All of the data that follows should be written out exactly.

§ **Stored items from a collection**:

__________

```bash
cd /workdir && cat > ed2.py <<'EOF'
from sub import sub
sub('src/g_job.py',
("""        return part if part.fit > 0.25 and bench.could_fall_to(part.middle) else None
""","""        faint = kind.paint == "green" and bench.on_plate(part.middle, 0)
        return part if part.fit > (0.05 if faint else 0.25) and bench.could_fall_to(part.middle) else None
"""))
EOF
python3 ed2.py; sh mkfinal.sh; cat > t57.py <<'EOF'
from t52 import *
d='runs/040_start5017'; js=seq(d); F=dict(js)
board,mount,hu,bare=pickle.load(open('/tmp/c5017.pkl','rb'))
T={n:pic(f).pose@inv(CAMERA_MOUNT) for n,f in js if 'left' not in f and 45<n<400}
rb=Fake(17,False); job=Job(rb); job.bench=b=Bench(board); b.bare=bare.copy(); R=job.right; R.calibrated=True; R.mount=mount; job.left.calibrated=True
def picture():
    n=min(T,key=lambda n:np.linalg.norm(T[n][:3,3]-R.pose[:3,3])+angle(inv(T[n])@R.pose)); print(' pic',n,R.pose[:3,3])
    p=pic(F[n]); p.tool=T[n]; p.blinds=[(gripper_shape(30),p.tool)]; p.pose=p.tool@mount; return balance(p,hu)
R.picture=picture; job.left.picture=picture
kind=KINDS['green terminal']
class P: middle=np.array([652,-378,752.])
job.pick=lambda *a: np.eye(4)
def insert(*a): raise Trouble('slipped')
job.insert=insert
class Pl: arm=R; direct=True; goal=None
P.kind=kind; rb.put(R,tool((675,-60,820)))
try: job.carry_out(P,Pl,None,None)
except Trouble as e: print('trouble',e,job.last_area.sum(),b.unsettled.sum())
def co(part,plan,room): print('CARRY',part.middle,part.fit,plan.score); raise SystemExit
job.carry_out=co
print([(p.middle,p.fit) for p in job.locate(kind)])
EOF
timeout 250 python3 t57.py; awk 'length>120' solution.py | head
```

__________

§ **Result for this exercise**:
```bash
cd /workdir && cat > ed2.py <<'EOF'
from sub import sub
sub('src/g_job.py',
("""        return part if part.fit > 0.25 and bench.could_fall_to(part.middle) else None
""","""        faint = kind.paint == "green" and bench.on_plate(part.middle, 0)
        return part if part.fit > (0.05 if faint else 0.25) and bench.could_fall_to(part.middle) else None
"""))
EOF
python3 ed2.py; sh mkfinal.sh; cat > t57.py <<'EOF'
from t52 import *
d='runs/040_start5017'; js=seq(d); F=dict(js)
board,mount,hu,bare=pickle.load(open('/tmp/c5017.pkl','rb'))
T={n:pic(f).pose@inv(CAMERA_MOUNT) for n,f in js if 'left' not in f and 45<n<400}
rb=Fake(17,False); job=Job(rb); job.bench=b=Bench(board); b.bare=bare.copy(); R=job.right; R.calibrated=True; R.mount=mount; job.left.calibrated=True
def picture():
    n=min(T,key=lambda n:np.linalg.norm(T[n][:3,3]-R.pose[:3,3])+angle(inv(T[n])@R.pose)); print(' pic',n,R.pose[:3,3])
    p=pic(F[n]); p.tool=T[n]; p.blinds=[(gripper_shape(30),p.tool)]; p.pose=p.tool@mount; return balance(p,hu)
R.picture=picture; job.left.picture=picture
kind=KINDS['green terminal']
class P: middle=np.array([652,-378,752.])
job.pick=lambda *a: np.eye(4)
def insert(*a): raise Trouble('slipped')
job.insert=insert
class Pl: arm=R; direct=True; goal=None
P.kind=kind; rb.put(R,tool((675,-60,820)))
try: job.carry_out(P,Pl,None,None)
except Trouble as e: print('trouble',e,job.last_area.sum(),b.unsettled.sum())
def co(part,plan,room): print('CARRY',part.middle,part.fit,plan.score); raise SystemExit
job.carry_out=co
print([(p.middle,p.fit) for p in job.locate(kind)])
EOF
timeout 250 python3 t57.py; awk 'length>120' solution.py | head
```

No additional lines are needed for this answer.